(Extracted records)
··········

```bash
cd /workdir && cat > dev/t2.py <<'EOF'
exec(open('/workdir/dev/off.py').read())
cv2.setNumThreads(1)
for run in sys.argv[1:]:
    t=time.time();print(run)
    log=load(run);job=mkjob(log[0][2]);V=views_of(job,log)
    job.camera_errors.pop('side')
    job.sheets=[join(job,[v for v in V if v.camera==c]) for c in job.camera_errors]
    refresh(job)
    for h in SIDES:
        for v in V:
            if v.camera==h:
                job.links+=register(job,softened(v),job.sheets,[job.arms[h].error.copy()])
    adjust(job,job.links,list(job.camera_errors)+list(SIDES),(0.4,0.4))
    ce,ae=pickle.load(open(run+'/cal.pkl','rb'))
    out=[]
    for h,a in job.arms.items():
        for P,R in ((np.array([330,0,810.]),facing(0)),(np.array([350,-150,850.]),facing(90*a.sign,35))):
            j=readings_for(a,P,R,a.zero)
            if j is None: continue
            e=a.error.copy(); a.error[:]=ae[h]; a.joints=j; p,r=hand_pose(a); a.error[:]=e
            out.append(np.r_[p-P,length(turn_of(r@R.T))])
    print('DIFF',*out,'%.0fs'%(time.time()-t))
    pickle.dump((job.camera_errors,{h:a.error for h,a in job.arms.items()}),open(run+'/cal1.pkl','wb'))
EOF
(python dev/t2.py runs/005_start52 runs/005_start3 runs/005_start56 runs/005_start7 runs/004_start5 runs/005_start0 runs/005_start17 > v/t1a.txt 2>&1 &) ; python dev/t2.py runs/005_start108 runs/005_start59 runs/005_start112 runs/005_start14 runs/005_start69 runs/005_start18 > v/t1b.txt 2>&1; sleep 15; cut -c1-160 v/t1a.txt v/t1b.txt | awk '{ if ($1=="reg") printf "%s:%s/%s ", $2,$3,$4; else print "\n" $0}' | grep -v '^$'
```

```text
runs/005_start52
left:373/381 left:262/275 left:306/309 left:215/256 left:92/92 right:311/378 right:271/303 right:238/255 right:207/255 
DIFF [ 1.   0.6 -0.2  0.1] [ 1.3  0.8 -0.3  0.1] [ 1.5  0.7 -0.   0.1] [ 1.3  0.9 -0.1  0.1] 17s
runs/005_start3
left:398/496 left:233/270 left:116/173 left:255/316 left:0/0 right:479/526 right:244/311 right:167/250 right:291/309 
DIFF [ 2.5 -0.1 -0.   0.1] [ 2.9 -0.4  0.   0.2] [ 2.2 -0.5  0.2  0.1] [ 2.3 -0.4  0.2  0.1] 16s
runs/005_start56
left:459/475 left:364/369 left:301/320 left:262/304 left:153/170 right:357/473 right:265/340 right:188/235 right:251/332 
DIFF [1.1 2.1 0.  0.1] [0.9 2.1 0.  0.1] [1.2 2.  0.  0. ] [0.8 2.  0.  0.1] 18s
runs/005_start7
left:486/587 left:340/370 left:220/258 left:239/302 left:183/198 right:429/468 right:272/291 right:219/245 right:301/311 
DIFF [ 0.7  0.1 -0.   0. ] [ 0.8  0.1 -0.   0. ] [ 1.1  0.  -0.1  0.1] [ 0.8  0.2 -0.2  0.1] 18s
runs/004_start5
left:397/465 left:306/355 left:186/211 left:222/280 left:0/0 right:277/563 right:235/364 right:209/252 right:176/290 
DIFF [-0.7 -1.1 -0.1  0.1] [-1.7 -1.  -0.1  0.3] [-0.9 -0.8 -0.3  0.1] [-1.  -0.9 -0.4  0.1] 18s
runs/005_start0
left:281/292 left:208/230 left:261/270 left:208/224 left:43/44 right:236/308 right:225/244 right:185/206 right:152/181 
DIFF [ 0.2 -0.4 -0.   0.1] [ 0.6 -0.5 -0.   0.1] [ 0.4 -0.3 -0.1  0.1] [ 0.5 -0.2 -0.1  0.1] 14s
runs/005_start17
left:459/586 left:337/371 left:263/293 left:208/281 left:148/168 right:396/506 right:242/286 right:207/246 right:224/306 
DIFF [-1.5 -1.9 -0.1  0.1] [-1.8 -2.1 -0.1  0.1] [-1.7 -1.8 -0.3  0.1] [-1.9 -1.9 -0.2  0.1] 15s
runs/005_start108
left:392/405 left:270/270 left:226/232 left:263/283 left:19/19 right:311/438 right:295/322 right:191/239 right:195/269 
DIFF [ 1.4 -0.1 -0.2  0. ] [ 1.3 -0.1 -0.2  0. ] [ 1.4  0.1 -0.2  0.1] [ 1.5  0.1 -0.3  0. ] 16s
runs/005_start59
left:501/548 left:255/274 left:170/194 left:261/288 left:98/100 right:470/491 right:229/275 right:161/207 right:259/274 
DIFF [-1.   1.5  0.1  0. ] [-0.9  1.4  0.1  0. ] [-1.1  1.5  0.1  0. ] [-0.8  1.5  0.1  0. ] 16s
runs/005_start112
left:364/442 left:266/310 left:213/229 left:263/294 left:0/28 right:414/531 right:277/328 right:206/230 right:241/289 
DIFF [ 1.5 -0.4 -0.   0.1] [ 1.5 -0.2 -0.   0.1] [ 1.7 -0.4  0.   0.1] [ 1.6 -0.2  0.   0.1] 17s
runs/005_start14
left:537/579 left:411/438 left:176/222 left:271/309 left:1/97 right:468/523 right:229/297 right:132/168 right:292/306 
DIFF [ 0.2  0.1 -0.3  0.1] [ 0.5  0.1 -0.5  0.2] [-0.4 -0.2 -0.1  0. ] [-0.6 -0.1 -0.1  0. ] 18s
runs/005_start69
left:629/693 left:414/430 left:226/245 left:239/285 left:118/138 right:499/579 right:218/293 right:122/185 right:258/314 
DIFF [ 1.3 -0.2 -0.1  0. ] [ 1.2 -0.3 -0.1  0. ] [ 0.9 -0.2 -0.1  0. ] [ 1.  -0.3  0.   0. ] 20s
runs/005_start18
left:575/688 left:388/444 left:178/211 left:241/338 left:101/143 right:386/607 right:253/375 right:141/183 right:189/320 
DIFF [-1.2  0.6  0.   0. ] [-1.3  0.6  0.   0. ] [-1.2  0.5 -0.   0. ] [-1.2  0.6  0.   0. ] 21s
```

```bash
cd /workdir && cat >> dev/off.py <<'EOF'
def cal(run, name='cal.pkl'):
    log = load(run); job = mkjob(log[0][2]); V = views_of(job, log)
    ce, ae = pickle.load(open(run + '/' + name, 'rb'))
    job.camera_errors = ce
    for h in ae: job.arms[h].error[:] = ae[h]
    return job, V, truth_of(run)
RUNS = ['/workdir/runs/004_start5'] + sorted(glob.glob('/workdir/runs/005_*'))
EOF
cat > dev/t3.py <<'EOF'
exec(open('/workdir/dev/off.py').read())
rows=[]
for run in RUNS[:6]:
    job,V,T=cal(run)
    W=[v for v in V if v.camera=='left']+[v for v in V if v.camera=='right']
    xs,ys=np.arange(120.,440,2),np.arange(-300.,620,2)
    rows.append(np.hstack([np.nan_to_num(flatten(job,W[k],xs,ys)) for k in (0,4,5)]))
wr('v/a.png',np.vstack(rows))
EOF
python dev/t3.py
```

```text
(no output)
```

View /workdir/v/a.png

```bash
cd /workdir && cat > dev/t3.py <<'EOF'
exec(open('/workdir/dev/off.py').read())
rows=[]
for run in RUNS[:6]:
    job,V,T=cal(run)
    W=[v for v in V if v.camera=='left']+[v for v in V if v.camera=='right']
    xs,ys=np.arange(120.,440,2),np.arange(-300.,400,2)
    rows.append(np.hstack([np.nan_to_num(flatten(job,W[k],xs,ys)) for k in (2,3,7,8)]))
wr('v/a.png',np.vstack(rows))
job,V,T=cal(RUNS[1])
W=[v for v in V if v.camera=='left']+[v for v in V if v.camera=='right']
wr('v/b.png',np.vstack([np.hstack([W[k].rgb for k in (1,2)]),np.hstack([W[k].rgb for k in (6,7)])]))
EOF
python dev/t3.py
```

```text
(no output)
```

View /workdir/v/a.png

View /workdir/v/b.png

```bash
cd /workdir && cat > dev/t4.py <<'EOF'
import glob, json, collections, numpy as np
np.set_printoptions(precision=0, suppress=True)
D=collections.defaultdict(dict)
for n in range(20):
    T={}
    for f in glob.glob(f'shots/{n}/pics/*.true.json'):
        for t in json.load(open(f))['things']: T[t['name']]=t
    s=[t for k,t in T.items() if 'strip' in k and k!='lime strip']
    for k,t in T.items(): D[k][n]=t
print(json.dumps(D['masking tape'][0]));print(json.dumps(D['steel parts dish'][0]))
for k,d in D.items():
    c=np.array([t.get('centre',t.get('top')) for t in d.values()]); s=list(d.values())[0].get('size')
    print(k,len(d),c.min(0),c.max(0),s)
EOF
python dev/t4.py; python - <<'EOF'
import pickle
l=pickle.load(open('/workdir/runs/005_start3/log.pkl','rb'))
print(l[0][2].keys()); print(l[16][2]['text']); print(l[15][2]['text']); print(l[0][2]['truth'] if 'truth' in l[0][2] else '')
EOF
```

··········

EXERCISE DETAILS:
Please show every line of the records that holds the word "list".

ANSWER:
    adjust(job,job.links,list(job.camera_errors)+list(SIDES),(0.4,0.4))
    c=np.array([t.get('centre',t.get('top')) for t in d.values()]); s=list(d.values())[0].get('size')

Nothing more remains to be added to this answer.